3. Extending Brands to the Customer’s Doorstep Ensure a Quality Delivery Experience

As an e-commerce retailer, your last-mile partner extends your brand directly to the consumer’s doorstep. The delivery box or polybag has your name on it. Your top priority is accurate and on-time delivery—the right package to the right door at the right time—and you have metrics in place to measure that. Keeping errors low and on-time delivery high is key to providing full value for your customer. But you also have other concerns that affect your and your customers’ perception of a quality delivery experience.

4. Tracking Transparency and Real-Time Updates

ECommerce brands need to know what is happening with today’s packages in real-time. Does a carrier’s operational platform give you enough visibility to see where packages are at any time? Do you have enough visibility into the steps to resolve any exceptions?

5. Delivery as a Brand Experience

There is a direct correlation between delivery experience and internal metrics like net promoter score (NPS) and retention.

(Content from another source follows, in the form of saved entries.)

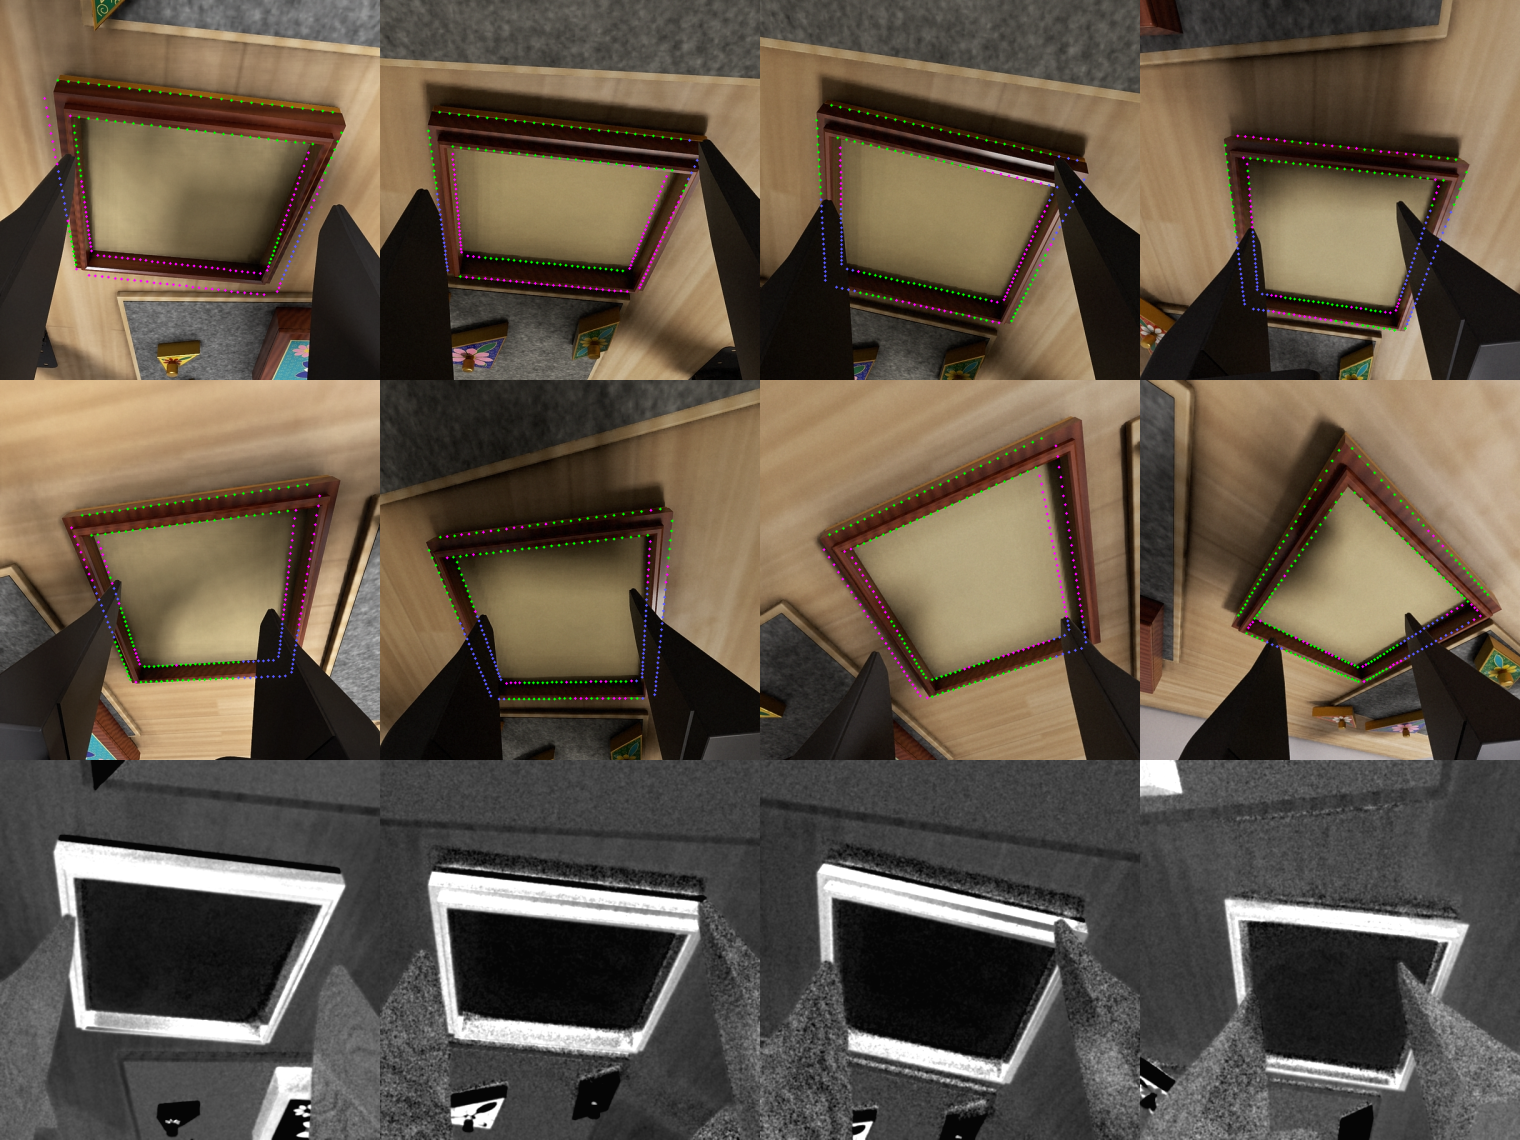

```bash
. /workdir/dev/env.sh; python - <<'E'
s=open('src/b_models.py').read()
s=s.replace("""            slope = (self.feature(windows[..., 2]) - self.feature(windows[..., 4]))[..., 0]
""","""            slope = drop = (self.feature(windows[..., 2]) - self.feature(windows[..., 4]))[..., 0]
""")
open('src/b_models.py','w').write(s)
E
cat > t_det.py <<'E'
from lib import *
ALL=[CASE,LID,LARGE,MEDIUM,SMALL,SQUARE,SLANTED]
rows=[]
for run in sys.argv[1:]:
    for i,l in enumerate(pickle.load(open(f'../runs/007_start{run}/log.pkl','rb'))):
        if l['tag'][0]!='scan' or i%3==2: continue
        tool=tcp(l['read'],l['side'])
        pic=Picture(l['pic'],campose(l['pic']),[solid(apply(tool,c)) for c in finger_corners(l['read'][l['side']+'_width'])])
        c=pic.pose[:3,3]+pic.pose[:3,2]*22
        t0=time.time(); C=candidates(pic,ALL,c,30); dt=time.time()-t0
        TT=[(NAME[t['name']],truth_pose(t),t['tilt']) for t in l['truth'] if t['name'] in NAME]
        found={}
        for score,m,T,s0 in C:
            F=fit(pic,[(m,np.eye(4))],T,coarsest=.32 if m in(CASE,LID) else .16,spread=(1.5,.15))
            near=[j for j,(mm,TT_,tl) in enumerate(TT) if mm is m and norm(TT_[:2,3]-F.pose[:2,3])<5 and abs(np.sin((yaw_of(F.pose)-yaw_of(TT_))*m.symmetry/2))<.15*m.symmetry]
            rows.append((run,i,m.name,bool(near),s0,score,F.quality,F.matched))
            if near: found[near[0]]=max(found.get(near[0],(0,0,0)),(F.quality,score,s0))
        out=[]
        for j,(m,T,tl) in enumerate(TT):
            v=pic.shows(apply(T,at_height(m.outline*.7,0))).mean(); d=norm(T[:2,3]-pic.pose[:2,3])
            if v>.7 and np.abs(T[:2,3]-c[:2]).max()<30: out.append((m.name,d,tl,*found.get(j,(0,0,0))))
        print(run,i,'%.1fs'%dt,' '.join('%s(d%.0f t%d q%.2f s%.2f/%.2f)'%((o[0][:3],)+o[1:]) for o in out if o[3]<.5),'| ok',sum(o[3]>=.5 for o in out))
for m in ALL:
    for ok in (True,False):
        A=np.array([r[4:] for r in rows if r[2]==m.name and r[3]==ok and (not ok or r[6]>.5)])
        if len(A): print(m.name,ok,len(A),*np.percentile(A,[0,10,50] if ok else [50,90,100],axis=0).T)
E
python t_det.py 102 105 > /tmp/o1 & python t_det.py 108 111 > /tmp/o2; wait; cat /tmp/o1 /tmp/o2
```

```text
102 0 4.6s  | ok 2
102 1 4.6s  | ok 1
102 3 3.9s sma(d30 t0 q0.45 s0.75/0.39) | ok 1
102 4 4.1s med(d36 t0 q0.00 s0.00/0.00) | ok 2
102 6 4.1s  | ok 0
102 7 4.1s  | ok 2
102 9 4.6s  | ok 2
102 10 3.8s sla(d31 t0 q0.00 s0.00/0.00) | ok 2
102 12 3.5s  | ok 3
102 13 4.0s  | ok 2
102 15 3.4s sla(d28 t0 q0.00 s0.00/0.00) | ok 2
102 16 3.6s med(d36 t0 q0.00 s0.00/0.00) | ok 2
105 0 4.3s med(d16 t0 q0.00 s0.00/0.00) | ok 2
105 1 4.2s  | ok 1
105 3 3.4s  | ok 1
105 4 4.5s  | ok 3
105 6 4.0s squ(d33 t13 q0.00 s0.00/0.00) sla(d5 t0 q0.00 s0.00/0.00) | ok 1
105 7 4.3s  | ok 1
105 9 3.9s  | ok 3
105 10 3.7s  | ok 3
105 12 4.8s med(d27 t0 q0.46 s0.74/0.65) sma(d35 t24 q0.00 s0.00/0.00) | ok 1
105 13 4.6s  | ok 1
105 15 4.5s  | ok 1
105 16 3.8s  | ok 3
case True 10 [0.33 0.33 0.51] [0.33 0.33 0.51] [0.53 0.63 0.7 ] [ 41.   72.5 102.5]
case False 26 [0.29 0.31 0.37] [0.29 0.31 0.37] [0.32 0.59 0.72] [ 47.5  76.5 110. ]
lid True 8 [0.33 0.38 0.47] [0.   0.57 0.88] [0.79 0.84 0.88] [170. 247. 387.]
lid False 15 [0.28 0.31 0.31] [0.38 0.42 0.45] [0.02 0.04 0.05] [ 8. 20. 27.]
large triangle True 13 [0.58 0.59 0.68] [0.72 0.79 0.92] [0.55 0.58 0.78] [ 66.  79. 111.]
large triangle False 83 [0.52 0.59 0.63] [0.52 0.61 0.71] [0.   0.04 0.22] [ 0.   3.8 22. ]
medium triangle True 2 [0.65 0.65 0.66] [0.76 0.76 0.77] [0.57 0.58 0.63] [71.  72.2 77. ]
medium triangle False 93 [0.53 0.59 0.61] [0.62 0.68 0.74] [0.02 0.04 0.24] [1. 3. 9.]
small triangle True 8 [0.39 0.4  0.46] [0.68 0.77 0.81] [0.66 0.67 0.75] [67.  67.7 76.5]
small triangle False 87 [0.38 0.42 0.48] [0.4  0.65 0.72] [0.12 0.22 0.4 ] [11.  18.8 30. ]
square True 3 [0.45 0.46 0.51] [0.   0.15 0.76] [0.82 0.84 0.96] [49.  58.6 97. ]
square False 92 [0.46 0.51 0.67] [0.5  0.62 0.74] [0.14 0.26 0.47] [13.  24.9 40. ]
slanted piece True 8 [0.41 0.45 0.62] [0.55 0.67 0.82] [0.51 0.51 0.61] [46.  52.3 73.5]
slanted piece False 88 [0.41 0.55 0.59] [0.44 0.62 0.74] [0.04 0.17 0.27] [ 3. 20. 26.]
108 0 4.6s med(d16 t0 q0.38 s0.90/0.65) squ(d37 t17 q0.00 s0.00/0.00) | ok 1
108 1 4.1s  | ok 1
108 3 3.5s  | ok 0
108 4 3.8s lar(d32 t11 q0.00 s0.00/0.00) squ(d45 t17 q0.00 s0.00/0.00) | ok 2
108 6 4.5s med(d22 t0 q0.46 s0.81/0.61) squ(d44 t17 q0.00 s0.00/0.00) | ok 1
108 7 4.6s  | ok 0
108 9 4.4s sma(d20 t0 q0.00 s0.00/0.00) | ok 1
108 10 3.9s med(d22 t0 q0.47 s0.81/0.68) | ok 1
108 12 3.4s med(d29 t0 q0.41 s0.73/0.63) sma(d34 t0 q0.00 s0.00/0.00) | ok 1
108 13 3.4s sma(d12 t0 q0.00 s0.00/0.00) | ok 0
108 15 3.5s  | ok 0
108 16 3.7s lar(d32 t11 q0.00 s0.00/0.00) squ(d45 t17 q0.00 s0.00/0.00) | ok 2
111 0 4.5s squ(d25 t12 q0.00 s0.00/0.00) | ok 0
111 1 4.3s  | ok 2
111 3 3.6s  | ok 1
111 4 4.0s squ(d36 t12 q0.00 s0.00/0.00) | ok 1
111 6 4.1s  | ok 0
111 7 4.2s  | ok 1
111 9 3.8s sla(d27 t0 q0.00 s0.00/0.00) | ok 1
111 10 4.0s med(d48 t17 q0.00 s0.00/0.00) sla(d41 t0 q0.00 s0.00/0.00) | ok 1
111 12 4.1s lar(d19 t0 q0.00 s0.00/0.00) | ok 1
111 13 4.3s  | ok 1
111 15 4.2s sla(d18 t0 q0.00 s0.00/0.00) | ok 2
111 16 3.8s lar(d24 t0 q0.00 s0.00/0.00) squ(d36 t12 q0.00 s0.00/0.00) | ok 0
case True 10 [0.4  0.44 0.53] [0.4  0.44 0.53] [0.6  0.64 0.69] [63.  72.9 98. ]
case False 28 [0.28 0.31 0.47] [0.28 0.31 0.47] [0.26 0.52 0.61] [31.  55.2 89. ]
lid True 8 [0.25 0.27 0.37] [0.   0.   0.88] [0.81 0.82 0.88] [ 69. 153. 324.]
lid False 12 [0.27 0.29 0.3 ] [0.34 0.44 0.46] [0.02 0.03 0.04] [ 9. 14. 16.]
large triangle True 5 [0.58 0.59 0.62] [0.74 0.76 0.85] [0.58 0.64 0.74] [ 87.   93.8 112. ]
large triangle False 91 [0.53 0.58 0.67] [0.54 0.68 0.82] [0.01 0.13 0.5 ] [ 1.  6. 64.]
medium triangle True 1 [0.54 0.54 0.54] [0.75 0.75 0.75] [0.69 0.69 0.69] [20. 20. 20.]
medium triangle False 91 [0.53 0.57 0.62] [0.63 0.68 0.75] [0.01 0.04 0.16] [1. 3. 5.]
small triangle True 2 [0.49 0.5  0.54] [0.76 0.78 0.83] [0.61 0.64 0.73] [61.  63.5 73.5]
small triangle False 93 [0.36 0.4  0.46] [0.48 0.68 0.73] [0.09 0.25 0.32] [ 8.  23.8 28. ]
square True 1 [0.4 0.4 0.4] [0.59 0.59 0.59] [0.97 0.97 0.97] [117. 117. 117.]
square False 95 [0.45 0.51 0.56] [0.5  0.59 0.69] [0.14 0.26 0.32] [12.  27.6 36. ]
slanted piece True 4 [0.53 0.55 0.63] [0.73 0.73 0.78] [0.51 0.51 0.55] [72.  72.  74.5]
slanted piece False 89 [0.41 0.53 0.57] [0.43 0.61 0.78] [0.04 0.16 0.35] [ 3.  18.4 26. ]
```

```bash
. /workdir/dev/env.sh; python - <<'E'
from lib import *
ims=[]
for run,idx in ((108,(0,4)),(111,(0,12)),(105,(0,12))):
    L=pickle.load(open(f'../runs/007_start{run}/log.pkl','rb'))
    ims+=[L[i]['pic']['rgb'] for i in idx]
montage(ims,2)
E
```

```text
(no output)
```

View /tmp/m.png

The flexibility of last-mile logistics partners can allow you to personalize the delivery experience and inspire brand loyalty. Was the delivery experience hassle-free for your customer? Did the driver follow special instructions? Did the driver communicate the correct information to your customer?

6. Risk Mitigation for Shipping Peaks and Valleys

You may not want to put all your eggs in one basket with one shipper. For example, can your carrier handle flexing capacities to support a carrier diversification strategy? Can they consistently move your inventory fast enough? Can they quickly scale for peak season, consumption spikes and dips, and longer-term top-line growth?

7. Flexibility to Adapt to Changing Expectations to Ensure a Quality Delivery Experience

Your carrier should be flexible enough to adapt to your processes. It would help if you didn’t have to adjust to theirs. Ask yourself, “Does my carrier’s technology give us more flexibility or less?”

How well does your carrier accommodate your needs in processes, APIs, etc.? For example, can they support your preferred solution for dealing with exceptions/returns (single or multiple retries, interact with customer service, return to sender, etc.)? Are delivery systems flexible enough to support re-routing in real-time (“Can you deliver this to my office instead of my home?”)? Getting these things right can help you delight your customers and keep you out of the hot seat with your internal stakeholders. 

One more thing about a quality delivery experience—it’s a moving target. As shippers and carriers extend capabilities and provide higher service levels, those will quickly become the new normal, the new class of consumer expectations.